Time-frequency representation of evoked delta, theta and alpha/beta bands PLI distribution of rare stimuli in the parietal cortex in B6 and D2 mice. Time-frequency responses of evoked delta (a, c) and theta (b, d) bands PLI distribution to rare stimuli in B6 (A) and D2 (B) mice in the parietal cortex. Time-frequency ROI windows used were 0 – 50 ms and 50 – 350 ms (white squares).

Figure 5

Time-frequency representation of evoked delta, theta and alpha/beta bands energy distribution of rare stimuli in the frontal cortex in HAP-1, LAP-1 and HS/Ibg mice. Time-frequency responses of evoked theta band energy distribution to rare stimuli in HAP-1 (A), LAP-1 (B) and HS/Ibg (C) mice in the frontal cortex. Time-frequency ROI windows used was 50 – 350 ms (white squares).

Figure 6

Mean amplitude values of ERO energy for theta bands in response to standard, rare and noise stimuli in the frontal cortex.
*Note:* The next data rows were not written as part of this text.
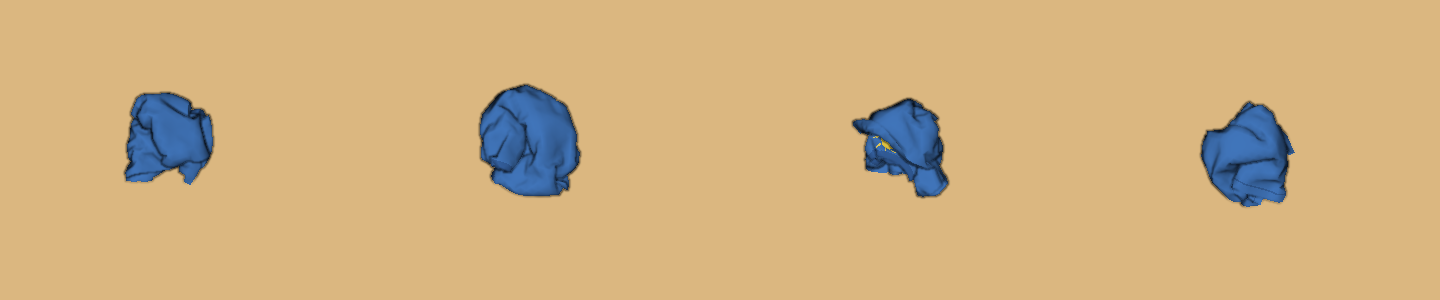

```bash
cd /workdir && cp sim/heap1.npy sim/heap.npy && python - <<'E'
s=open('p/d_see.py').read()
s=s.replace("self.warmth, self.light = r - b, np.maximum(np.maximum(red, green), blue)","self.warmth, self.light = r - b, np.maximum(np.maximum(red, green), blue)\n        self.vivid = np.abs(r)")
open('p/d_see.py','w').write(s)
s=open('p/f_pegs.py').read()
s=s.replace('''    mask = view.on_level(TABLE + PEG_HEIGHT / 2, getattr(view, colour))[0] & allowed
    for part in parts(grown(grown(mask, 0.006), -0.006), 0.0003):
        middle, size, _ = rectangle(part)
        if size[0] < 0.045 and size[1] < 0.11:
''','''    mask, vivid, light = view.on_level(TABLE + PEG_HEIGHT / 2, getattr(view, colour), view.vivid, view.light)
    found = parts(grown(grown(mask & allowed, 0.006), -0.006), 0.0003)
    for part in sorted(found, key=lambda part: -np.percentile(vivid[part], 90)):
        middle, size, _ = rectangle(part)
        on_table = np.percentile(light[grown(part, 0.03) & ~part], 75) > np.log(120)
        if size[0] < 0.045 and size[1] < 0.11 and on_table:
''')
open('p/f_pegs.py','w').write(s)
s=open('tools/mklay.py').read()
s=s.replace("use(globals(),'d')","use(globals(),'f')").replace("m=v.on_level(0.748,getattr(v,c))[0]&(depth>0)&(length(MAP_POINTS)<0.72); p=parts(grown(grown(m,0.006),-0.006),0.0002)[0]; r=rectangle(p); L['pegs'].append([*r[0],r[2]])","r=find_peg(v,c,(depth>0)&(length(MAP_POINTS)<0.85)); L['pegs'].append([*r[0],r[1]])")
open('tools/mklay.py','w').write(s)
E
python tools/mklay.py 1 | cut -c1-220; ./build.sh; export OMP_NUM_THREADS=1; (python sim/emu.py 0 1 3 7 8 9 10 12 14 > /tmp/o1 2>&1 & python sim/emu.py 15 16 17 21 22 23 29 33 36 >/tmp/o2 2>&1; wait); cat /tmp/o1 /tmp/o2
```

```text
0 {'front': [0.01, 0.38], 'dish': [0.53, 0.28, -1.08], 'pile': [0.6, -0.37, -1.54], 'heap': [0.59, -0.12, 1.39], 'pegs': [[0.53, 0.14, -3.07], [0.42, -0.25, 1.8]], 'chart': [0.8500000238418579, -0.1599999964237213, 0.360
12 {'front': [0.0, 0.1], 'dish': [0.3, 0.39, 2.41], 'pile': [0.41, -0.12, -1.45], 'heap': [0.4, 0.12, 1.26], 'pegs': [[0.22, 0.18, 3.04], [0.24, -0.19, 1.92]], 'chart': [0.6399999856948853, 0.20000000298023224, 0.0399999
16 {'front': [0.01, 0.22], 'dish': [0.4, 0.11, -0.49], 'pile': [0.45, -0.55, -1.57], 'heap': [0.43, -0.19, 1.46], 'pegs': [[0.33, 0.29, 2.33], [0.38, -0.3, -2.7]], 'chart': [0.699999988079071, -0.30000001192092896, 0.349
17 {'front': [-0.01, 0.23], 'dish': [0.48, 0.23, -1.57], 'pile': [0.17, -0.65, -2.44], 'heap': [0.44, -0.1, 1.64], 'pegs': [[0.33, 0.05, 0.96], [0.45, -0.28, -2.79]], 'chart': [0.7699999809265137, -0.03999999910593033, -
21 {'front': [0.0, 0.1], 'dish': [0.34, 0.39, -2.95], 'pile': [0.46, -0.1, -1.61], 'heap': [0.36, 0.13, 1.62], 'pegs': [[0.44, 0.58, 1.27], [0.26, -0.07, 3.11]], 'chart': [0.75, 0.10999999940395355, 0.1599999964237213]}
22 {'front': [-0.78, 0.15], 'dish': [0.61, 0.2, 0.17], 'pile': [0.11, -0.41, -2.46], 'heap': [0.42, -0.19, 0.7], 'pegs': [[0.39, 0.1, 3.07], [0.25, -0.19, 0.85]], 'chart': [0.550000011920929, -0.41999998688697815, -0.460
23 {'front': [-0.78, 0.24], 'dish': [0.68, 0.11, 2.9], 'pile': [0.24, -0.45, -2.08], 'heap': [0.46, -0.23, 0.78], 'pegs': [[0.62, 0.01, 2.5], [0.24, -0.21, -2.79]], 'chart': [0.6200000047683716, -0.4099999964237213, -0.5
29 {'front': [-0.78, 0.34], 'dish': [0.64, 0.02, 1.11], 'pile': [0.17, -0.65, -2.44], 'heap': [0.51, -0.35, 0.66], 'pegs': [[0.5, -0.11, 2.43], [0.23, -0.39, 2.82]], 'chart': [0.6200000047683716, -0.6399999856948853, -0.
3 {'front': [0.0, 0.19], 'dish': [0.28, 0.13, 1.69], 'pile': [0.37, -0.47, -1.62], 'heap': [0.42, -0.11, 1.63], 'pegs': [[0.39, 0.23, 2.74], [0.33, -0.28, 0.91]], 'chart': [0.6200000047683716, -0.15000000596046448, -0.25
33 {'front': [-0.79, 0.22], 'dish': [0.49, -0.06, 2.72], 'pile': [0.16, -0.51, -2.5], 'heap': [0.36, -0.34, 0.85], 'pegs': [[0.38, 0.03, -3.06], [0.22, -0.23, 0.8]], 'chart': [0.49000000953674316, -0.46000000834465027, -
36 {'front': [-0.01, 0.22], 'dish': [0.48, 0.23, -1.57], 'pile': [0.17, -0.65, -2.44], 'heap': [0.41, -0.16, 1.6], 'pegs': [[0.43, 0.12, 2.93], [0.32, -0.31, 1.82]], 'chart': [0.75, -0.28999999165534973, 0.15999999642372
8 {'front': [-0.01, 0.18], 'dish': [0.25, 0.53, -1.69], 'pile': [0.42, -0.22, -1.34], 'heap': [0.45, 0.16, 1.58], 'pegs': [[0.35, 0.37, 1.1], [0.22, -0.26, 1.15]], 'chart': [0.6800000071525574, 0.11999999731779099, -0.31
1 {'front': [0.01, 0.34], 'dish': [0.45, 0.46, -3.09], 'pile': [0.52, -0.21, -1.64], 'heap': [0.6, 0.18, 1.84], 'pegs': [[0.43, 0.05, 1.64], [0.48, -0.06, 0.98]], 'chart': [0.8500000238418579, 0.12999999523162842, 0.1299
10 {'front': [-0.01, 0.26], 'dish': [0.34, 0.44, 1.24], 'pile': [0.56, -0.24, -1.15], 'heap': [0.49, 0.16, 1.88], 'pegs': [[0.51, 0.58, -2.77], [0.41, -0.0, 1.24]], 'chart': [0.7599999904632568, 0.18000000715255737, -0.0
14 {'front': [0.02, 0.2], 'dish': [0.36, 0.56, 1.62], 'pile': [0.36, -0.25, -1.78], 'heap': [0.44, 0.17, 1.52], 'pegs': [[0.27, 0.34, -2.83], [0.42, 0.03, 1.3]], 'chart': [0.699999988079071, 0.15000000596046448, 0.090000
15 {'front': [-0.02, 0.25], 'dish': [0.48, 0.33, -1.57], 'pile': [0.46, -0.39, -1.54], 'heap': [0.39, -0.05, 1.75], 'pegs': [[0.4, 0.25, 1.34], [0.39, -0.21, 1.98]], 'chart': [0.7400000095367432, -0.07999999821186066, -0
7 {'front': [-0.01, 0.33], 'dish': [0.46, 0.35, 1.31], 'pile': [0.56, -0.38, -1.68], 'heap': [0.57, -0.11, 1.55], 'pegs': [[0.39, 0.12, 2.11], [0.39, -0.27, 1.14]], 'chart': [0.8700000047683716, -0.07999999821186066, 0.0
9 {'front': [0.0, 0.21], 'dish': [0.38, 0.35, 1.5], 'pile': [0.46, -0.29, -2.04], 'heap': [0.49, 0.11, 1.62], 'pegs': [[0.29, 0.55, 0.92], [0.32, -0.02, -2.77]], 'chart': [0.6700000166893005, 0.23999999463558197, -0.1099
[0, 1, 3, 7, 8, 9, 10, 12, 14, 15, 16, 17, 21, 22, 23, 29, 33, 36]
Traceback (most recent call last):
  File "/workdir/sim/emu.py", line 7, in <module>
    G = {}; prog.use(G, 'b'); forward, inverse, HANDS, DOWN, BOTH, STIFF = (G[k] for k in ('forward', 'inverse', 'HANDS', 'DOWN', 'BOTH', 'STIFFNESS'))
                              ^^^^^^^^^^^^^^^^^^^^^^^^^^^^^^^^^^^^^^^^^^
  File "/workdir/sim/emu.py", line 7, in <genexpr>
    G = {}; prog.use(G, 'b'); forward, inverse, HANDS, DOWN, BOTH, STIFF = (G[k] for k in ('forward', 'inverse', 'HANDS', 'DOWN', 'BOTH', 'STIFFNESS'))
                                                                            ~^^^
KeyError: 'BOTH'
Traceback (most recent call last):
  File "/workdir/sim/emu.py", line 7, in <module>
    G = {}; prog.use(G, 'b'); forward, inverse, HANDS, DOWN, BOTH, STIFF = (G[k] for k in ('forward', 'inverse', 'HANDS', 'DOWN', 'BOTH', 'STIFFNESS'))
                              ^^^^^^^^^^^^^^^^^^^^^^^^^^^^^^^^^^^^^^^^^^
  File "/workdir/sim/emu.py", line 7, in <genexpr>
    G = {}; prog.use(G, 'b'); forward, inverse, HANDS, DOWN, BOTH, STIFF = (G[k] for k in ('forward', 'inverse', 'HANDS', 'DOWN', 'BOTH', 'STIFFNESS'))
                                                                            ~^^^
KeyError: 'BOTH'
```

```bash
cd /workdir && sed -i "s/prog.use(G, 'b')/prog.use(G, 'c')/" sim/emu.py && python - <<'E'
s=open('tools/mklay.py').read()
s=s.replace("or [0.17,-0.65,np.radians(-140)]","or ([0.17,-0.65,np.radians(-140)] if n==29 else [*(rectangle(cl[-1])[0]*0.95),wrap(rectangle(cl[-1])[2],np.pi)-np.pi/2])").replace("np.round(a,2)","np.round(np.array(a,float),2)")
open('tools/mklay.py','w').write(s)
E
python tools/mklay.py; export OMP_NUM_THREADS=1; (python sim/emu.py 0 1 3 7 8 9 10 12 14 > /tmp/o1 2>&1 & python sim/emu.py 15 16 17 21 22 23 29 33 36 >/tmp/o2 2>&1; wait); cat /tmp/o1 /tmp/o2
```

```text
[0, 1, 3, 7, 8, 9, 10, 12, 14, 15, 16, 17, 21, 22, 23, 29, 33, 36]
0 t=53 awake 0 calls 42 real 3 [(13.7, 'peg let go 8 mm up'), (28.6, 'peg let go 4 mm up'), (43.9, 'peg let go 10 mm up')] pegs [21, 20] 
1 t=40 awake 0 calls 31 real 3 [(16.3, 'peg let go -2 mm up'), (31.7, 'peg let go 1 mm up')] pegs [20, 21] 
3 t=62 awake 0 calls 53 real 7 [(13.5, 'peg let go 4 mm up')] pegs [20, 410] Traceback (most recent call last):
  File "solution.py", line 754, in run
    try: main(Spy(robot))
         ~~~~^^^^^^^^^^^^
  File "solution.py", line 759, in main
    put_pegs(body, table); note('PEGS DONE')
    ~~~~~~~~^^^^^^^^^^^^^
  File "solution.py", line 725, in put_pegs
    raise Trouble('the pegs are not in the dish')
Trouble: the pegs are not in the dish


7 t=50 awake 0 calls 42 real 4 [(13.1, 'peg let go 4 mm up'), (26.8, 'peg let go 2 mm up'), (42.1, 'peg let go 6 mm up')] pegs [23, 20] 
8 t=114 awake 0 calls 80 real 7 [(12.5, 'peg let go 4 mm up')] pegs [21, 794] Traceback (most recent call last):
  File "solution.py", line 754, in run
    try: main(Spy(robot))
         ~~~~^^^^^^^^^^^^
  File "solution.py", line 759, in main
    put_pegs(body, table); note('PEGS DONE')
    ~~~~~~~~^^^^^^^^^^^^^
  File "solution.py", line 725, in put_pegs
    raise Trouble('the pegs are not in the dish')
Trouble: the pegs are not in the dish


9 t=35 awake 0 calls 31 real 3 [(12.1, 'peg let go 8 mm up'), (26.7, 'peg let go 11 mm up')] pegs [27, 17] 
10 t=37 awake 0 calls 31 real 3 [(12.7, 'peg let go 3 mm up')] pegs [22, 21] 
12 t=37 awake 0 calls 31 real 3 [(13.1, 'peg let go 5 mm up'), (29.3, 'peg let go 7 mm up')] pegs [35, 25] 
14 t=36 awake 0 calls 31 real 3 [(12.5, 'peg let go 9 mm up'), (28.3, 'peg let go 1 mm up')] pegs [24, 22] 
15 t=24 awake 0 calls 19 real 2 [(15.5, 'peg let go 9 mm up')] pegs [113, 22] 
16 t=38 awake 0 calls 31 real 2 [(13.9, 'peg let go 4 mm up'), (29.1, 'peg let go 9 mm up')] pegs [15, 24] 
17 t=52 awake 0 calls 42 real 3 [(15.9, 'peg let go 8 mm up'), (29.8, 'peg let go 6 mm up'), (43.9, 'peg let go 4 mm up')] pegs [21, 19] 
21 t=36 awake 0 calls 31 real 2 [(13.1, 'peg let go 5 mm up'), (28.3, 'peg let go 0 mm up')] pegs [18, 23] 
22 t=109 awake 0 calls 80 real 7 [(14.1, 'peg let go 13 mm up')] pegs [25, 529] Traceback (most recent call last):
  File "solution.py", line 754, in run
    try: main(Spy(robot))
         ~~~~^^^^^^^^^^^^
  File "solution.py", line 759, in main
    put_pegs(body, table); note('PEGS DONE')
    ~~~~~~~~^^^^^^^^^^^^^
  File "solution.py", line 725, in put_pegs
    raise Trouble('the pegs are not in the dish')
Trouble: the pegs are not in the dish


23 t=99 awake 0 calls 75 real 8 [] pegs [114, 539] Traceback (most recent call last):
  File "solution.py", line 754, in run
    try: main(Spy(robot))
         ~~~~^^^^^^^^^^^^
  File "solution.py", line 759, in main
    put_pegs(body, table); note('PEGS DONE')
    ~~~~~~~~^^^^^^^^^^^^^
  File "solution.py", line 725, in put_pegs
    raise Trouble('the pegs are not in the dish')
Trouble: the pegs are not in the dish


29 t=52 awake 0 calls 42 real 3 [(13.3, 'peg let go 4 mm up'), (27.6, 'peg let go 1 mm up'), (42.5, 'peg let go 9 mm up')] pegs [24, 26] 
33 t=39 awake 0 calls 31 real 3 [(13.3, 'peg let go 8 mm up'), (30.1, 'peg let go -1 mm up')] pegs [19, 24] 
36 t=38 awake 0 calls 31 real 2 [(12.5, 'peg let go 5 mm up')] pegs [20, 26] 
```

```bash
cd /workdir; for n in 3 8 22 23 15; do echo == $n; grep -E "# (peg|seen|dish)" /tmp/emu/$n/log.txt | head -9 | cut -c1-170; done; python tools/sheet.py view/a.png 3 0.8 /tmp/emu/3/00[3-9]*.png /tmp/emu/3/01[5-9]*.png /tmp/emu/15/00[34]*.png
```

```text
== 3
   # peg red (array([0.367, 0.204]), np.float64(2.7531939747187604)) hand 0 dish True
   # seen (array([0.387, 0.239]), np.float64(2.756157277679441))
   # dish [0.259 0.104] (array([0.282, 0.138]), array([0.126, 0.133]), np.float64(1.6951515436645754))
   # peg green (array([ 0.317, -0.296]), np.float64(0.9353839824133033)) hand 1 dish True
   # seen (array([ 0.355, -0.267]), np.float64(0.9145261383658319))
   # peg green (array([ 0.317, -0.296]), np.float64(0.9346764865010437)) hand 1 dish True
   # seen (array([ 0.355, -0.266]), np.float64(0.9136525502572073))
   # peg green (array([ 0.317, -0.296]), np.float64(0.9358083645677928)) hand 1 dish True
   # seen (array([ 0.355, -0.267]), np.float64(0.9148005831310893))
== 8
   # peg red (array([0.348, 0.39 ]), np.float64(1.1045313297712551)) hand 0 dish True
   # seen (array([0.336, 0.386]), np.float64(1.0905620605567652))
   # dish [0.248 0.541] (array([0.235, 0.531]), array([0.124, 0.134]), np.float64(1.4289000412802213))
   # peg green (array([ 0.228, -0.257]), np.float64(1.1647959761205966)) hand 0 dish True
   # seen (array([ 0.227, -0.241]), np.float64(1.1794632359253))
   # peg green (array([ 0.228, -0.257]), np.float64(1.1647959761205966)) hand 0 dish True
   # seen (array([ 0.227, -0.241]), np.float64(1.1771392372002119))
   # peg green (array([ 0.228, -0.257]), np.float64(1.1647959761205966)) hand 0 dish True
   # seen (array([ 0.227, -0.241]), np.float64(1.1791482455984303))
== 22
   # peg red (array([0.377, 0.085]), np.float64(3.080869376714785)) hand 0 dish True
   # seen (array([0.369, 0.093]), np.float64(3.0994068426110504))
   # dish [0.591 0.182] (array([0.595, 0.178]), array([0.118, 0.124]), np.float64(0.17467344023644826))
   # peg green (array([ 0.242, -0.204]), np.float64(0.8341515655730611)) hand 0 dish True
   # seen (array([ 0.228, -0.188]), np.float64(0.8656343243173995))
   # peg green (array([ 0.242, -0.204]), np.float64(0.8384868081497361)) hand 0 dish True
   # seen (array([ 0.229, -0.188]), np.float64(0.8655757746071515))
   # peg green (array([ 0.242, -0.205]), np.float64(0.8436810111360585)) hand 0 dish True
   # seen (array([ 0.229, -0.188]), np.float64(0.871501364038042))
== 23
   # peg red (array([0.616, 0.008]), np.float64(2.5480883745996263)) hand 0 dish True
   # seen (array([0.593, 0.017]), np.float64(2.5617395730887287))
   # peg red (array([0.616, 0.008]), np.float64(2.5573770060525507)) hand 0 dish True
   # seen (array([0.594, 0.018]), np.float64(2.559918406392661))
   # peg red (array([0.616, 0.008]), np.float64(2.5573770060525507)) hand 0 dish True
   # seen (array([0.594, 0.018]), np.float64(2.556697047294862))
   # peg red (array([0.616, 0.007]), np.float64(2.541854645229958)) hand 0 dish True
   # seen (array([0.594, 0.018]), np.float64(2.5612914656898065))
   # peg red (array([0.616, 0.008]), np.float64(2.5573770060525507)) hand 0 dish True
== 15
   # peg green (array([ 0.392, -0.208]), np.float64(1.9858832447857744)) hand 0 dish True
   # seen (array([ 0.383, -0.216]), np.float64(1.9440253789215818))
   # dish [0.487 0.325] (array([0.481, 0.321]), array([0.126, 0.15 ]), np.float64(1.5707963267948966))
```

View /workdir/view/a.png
LAP-1 mice showed lower ERO energy than HAP-1 mice in the 350–800 ms time window in the theta band in response to rare tones. LAP-1 mice showed lower ERO energy than HS/Ibg mice in response to standard, rare and noise tones. * = Significant differences between HAP-1 and LAP-1 mice (P < 0.05). & = Significant differences between HS/Ibg and LAP-1 mice (P < 0.05).